There was another part of Descartes’ legacy that was giving the neuroscientists and psychologists trouble during this period: the idea that the human mind is transparent to itself. This is basically the notion that the human mind isall conscious, and therefore that we can investigate human psychology by introspection. If true, this would place psychology in a category that’s different from all the other sciences. Generally, in science, one tries to draw conclusions that are objectively true. This is only possible if there is intersubjective agreement—which is a fancy way of saying that the thing that’s being observed can be accessed by more than one person. For example, if I’m performing a chemical experiment, other people can repeat and observe what’s being done and what the result of the experiment is. They can validate my observations or hold my feet to the fire by challenging what I claim to have observed. But all of that seems impossible for a subjective method like introspection. And this raises questions about whether it’s even possible to have a science of psychology.

在19世纪,越来越多的证据表明,认为人脑对自己是透明的这种观点是错误的。实验心理学的方法依赖于将实验对象暴露在刺激下,然后让他们报告他们的经历,结果极不一致,而对精神疾病和脑损伤影响的观察非常清楚地表明,我们无法了解自己内心的很多想法。最后,对催眠暗示的研究表明,我们的行为会受到我们完全没有意识到的观念的强烈影响。

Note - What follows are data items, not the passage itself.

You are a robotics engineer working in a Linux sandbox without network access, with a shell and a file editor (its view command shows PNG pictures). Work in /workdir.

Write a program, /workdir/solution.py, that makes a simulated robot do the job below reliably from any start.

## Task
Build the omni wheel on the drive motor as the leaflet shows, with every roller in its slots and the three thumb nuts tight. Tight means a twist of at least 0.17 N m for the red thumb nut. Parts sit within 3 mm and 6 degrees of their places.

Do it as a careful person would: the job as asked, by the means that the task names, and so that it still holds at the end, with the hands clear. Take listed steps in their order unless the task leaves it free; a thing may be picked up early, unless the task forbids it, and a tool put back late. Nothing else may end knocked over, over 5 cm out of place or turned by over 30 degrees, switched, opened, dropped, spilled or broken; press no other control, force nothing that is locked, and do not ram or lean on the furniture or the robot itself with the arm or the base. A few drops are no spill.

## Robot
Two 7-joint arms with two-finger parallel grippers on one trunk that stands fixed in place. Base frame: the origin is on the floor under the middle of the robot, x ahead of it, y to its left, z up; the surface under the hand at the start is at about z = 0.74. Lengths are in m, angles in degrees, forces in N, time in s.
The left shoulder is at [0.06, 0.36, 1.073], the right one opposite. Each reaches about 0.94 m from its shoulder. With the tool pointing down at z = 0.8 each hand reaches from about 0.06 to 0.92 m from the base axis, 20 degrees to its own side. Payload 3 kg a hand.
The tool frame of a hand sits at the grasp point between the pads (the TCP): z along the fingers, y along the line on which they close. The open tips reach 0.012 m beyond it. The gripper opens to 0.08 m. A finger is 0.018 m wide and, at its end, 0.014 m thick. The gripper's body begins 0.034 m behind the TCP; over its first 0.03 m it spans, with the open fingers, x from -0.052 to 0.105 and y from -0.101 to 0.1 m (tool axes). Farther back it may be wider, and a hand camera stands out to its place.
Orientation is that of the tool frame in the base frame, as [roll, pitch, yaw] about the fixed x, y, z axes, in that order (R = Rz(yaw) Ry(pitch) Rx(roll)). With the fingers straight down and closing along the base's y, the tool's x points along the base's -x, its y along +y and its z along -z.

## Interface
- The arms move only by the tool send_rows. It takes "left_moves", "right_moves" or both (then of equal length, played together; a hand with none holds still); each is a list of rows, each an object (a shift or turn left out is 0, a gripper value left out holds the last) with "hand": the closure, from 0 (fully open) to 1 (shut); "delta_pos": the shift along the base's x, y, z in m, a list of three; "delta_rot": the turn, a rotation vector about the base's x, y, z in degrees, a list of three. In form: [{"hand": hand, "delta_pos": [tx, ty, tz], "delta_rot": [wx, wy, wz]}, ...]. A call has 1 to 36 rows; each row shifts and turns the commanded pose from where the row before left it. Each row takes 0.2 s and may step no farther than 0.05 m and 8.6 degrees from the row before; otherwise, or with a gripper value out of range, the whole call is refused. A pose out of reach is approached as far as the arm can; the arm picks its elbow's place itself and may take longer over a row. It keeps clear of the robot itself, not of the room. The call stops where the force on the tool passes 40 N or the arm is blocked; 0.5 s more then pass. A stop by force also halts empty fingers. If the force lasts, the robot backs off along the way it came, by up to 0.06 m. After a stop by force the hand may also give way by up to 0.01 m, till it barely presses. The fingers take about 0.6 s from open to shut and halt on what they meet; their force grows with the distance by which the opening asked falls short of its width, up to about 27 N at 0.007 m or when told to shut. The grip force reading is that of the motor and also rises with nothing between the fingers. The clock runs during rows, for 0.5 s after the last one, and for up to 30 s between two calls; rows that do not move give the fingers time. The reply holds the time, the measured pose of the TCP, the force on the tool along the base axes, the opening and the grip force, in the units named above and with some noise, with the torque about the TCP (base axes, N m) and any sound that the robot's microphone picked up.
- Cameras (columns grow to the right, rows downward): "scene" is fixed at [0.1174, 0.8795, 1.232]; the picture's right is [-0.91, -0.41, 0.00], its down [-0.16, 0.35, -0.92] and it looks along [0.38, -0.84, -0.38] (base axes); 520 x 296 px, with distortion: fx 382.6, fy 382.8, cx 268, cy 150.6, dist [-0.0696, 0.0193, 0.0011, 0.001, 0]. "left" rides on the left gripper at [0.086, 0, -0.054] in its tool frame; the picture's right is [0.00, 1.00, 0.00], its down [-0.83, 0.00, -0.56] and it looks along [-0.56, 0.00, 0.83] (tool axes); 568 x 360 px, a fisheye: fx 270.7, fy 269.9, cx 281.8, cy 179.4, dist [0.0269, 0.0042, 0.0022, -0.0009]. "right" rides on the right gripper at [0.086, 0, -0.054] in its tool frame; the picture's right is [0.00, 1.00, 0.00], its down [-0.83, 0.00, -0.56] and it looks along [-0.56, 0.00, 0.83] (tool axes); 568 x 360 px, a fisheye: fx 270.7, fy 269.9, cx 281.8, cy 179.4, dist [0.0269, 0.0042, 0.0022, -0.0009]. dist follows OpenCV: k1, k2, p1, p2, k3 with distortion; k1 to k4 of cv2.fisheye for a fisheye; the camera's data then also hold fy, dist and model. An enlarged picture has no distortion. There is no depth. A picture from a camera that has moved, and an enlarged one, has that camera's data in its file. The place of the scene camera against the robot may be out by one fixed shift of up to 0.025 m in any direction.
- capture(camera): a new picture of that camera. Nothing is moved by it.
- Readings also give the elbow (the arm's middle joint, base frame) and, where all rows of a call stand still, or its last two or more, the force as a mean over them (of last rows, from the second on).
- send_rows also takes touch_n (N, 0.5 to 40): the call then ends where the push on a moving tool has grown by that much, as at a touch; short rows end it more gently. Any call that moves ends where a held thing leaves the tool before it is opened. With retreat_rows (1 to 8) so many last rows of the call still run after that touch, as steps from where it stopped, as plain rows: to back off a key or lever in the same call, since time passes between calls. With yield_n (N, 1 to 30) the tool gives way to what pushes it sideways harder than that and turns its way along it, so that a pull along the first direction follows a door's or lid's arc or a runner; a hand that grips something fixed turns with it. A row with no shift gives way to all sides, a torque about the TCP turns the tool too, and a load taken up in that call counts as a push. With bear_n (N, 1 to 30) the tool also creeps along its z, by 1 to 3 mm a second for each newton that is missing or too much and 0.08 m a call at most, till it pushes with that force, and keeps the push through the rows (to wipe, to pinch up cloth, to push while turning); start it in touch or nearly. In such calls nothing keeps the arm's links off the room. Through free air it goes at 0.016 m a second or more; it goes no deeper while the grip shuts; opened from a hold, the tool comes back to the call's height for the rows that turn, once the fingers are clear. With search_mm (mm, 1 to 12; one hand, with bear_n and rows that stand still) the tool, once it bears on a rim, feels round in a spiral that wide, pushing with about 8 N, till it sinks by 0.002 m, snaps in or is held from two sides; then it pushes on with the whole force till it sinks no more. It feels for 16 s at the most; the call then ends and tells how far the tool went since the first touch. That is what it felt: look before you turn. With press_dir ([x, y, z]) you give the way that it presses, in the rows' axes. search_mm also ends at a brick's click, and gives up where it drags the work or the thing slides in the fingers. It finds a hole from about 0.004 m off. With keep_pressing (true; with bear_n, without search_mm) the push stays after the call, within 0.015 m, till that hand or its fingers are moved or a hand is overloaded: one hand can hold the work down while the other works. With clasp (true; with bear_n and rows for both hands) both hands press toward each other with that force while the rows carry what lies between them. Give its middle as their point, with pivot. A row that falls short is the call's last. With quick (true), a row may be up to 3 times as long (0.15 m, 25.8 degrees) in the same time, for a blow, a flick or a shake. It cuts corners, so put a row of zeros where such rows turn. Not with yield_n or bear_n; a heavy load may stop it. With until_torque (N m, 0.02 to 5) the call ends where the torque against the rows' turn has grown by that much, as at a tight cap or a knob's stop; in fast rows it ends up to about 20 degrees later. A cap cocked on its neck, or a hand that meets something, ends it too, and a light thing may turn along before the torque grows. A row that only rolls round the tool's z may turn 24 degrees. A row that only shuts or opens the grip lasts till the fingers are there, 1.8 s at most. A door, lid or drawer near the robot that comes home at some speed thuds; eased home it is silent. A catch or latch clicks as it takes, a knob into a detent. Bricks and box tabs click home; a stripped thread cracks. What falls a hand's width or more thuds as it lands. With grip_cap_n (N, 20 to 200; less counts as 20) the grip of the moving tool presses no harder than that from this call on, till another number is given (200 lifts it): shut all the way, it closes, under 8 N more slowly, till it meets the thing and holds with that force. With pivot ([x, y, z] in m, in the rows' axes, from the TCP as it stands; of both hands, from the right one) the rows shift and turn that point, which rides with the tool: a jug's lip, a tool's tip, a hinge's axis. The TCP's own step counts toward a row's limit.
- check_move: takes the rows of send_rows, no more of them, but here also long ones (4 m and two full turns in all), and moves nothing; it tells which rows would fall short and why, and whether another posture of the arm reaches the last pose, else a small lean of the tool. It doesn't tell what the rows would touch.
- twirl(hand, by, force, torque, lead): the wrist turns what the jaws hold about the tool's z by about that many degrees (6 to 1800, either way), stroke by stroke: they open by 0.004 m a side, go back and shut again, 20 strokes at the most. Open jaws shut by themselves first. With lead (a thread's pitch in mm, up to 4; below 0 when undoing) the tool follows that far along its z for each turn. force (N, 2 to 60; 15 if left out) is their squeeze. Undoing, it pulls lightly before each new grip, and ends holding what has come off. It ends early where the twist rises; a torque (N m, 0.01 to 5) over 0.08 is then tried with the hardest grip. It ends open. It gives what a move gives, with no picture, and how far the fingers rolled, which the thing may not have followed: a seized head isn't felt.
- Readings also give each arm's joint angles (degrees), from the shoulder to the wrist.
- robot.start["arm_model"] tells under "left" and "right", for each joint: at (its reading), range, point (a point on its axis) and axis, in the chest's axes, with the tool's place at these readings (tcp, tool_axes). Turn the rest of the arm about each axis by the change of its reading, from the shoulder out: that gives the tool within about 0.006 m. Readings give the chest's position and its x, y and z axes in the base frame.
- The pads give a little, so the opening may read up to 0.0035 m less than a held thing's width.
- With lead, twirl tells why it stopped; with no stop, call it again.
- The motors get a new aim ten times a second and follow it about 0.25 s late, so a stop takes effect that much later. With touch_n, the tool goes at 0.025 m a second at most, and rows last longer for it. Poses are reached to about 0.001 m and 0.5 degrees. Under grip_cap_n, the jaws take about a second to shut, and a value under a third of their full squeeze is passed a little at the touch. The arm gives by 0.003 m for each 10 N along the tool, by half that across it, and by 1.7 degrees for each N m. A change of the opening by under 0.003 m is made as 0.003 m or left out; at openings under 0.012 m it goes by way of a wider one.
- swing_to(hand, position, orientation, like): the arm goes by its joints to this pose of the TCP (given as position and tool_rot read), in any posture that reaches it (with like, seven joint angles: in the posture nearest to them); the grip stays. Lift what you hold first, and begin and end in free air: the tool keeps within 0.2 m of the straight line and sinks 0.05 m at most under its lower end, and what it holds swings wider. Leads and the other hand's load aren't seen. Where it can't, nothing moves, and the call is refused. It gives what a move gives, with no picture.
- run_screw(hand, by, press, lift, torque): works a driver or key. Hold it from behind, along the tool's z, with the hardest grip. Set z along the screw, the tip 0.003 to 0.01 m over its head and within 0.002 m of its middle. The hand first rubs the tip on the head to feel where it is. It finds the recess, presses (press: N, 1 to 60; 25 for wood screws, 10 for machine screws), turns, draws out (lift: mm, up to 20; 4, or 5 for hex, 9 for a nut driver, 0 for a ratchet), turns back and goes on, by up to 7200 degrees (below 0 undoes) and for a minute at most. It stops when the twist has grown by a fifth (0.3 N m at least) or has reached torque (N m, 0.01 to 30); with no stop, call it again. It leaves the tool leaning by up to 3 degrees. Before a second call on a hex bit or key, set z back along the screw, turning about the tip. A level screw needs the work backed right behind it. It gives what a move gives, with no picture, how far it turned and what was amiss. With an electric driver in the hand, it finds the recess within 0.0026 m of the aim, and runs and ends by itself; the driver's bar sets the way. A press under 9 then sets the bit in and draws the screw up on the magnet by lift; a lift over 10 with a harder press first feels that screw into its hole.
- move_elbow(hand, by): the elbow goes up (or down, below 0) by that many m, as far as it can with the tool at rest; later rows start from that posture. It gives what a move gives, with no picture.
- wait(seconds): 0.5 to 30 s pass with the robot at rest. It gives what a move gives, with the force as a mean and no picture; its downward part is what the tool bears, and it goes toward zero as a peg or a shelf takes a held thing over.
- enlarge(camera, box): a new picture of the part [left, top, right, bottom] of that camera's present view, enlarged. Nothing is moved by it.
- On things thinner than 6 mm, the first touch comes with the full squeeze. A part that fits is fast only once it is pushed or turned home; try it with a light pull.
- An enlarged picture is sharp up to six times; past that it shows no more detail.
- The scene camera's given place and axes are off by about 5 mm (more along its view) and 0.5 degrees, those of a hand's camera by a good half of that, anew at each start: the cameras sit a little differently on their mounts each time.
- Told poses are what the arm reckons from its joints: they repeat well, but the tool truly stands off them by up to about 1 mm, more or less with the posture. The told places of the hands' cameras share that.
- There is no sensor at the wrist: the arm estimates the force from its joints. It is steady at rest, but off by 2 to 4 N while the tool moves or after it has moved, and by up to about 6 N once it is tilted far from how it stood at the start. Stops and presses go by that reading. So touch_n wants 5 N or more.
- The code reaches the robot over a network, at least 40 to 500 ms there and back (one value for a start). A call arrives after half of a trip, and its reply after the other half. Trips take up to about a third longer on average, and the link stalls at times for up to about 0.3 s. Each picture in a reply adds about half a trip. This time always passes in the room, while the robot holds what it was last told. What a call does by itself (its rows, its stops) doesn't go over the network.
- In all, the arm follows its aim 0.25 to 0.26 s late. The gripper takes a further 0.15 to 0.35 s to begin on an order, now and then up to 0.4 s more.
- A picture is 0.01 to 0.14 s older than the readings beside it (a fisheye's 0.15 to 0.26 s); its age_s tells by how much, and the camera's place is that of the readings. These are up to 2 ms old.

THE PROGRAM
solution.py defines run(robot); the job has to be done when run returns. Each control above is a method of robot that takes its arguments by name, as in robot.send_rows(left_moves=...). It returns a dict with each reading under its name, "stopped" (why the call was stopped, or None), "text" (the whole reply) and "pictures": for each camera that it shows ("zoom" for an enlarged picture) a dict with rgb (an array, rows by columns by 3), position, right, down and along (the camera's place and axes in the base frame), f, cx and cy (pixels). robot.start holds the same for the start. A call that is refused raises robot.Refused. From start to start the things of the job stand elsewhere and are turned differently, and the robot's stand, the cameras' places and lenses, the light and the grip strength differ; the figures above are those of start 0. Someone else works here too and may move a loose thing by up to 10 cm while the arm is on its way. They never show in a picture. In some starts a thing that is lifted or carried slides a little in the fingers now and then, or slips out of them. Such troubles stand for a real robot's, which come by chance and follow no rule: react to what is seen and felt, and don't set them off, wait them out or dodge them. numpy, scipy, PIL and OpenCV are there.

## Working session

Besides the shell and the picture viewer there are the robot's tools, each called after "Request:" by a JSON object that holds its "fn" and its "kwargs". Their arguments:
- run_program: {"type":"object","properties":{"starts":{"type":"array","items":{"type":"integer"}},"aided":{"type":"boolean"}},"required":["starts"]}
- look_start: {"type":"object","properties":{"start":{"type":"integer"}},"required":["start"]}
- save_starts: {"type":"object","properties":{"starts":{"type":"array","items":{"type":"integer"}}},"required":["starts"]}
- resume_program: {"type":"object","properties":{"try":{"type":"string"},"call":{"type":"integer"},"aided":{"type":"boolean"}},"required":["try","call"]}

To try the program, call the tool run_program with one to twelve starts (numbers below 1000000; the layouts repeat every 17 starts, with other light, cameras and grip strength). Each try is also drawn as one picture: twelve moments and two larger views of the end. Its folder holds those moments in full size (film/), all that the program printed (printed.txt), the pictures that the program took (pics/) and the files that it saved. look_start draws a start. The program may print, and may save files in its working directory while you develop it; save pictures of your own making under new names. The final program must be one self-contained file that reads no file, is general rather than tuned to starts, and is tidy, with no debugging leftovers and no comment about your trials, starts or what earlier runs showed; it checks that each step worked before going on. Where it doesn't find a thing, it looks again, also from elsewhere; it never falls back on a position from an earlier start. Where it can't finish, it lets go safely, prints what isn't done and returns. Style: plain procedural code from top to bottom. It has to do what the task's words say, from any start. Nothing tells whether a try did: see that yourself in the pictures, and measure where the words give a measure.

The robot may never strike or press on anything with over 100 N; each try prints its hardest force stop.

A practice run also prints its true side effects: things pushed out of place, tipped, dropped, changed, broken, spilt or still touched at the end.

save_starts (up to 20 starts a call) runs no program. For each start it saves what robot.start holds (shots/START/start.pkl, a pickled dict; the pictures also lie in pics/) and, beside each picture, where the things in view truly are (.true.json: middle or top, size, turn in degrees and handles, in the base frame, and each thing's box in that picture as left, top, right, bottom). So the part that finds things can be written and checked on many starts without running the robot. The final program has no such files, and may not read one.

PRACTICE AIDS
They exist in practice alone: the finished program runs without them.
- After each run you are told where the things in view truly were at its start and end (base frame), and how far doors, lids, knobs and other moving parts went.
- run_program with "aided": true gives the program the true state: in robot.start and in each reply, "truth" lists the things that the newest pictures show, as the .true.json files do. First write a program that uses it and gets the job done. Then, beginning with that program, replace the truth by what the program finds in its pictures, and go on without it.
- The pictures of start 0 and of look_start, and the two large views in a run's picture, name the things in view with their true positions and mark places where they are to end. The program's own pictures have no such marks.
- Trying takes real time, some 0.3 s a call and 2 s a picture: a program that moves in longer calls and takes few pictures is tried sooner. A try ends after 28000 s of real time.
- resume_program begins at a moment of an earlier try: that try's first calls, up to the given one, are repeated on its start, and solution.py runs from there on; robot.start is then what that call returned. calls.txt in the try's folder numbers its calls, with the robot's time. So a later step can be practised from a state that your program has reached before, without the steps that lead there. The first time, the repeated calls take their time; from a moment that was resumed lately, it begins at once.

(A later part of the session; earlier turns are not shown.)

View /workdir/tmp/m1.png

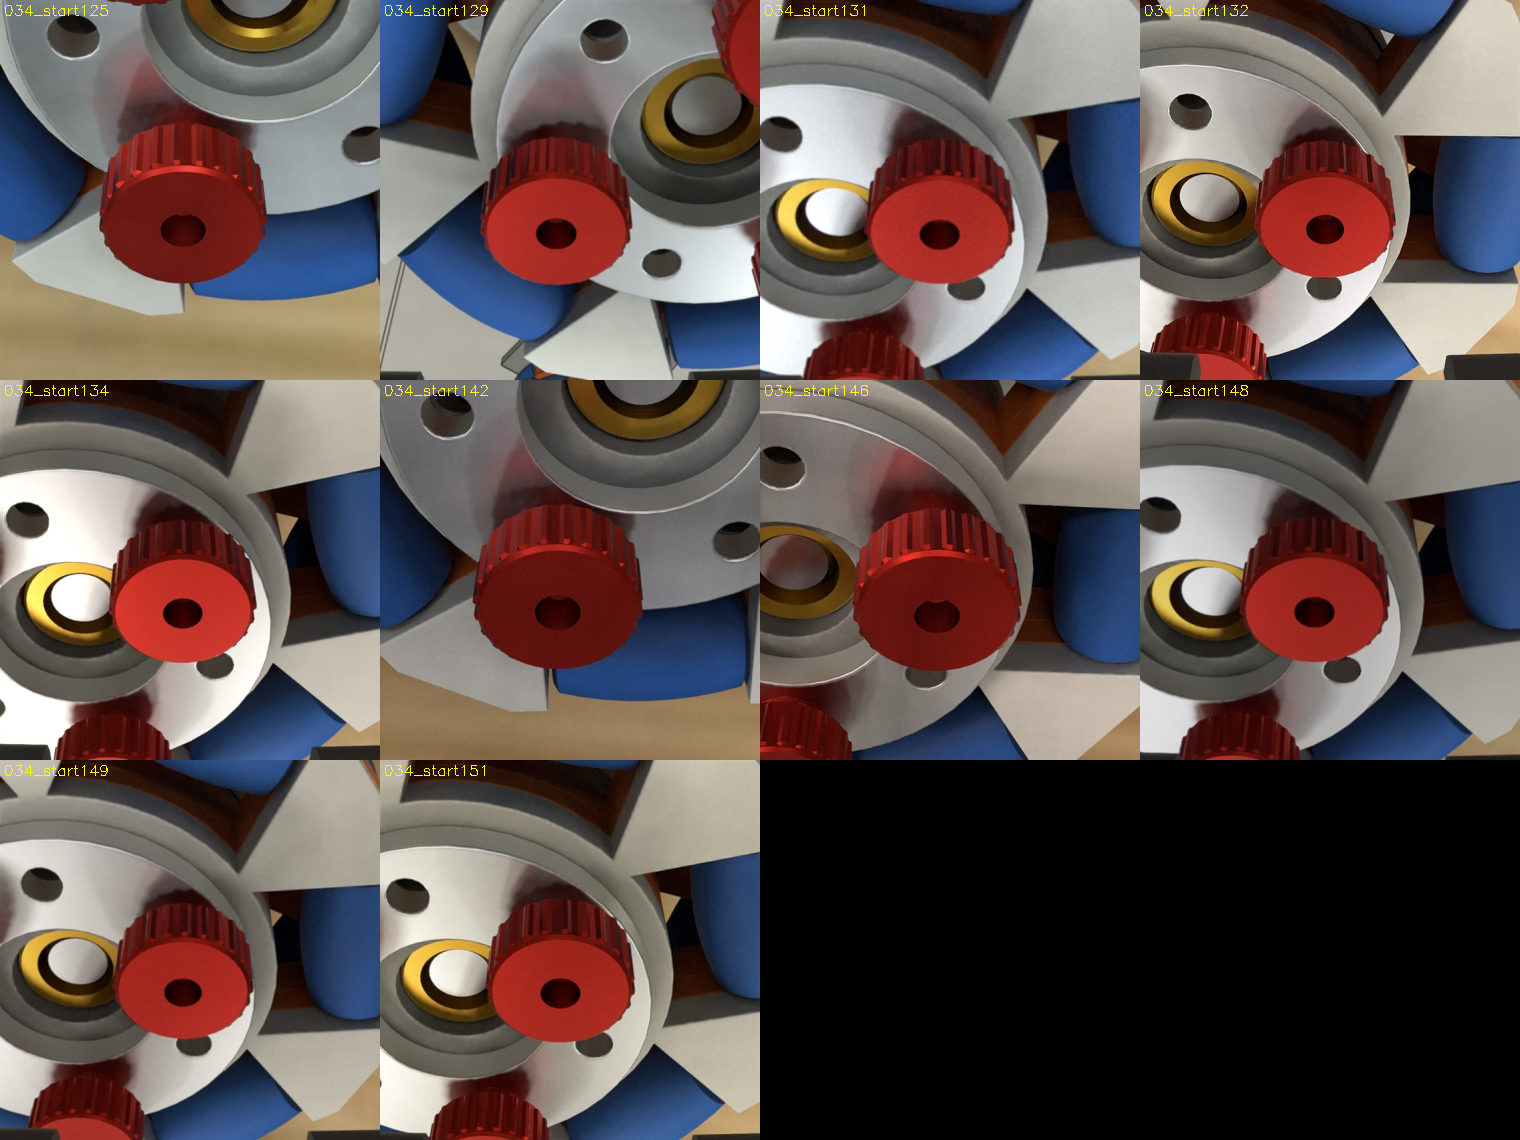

Still, the idea that all cognition is conscious was hard for scientists to let go of. To do so required a paradigm-shift of major proportions. In his early years as a neuroscientist, Freud fell in with the conventional view. He believed that mind and brain were two distinct things and that all mental processes are conscious. This all changed in 1895, when he jettisoned the whole Cartesian package and moved to the view that all mental processes are processes in the brain, that all cognitive processes take place outside of consciousness, and that introspection does not give us access to what’s going on in our own minds. This was an extraordinarily radical move, and it coincided with the birth of psychoanalysis.Next month, we’ll dig into some of the details.

Comments(1)


Harold G. Neuman's picture

Harold G. Neuman

Wednesday, January 9, 2019 -- 9:37 AM

Wilfrid Sellars said it

Wilfrid Sellars said it pretty well, even if his comment sounds elementary. He (purportedly) said something like: philosophy is about seeing how THINGS in the largest sense of the word, HANG TOGETHER, in the largest sense of the word(s). I used to contend that Freud was a psychoanalyst and only a psychoanalyst (albeit, the father of such). But, I was being closed-minded with that view. When we consider advances in neuroscience by the likes of such as Gerald Edelman and company and the(apparently) inextricable relationships between the physiological and the psychological, we seem to have a large commonality between those sciences. William James also comes to mind as a pioneering influence. The brain is a marvelous thing, which hangs together extremely well. So, yes. The domains of psychology and philosophy also appear to have much in common, though, at times, they may seem to be at odds with one another. Ah, professional jealousy---it can do so much and accomplish so little.